Ci-dessous, larve de ver luisant découverte également au milieu de cette planche mélangée.

(photo prise l'année précédente sous une écorce)

 

 

 

lampyre-larve-2.jpg

 

 

 

 

 

 

 

 

 

 

 

 

 

 

 

 

 

 

BILAN

Voici les enseignements tirés de ces 15 mois sur cette planche sans autre travail de sol que la destruction à la houe des résidus de la culture du pois et autres plantes présentes :

1. La culture du pois a réussi sans autre travail du sol que la réalisation du sillon. Le moins bon résultat sur le rang sans sillon est attribué au défaut d'humidité.

2. Les repousses d'engrais verts sont pénalisantes sur le rendement. Pour éviter cela, plusieurs voies à essayer :
   - soit choisir un engrais vert qui arrive à maturité (floraison et formation des graines) au moment du semis du pois.
   - soit essayer de détruire le couvert par une coupe sous le collet (3 cm sous la surface)

3. Le semis mélangé, sur le principe, avec des légumes bien choisis, permet d'assurer une bonne couverture du sol. Le taux de réussite est encore un peu faible. Ma terre de jardin sur cette planche est très séchante et j'arrose vraiment peu.

4. Le mariage poireaux, carottes, navet et trèfle incarnat (comme apport d'azote pour la culture suivante = tomates) est à reconduire. La salade et le fenouil sont dominés.
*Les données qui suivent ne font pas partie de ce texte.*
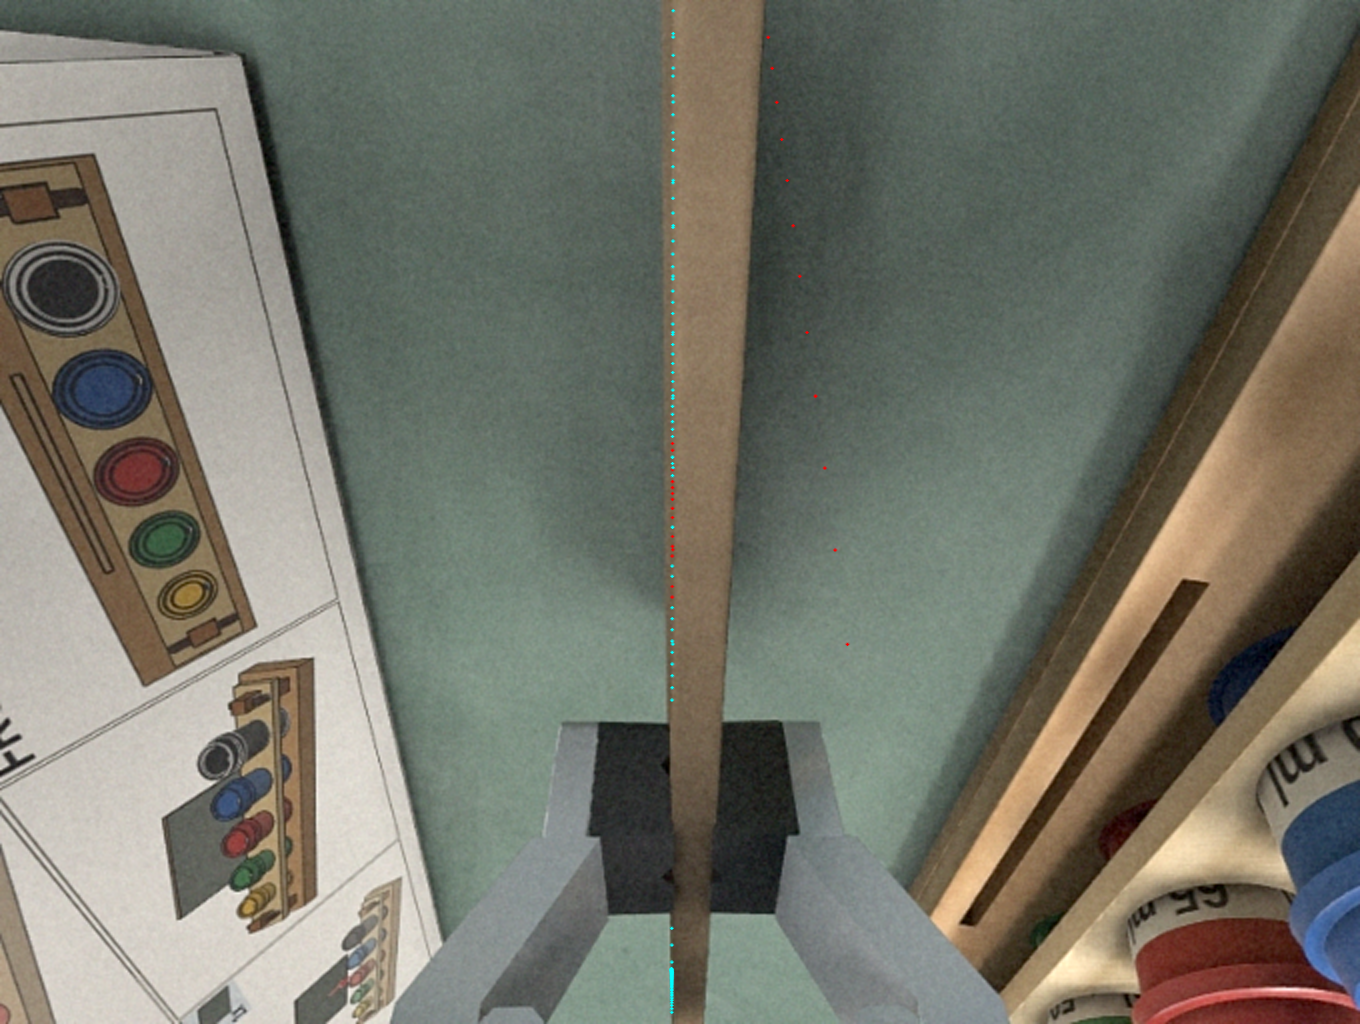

5. L'ensemble des techniques utilisées depuis 15 mois : couverture du sol permanente [sauf au moment du semis], faible travail du sol, cultures mélangées, permet à la fois d'obtenir des récoltes satisfaisantes et de favoriser la présence de précieux auxiliaires : opilions, ver luisant, pour ceux qui ont été aperçus, et combien d'autres ?

6. Aucun désherbage n'est effectué entre le semis et la récolte. La seule intervention sur ce point est celle réalisée au moment des semis.

7. La flore spontanée présente est considérée comme non gênante, car elle est dominée par les cultures. Elle est même considérée comme utile, en couvrant le sol et en l'aérant par ses racines, sans parler de son rôle probable sur la présence des auxiliaires.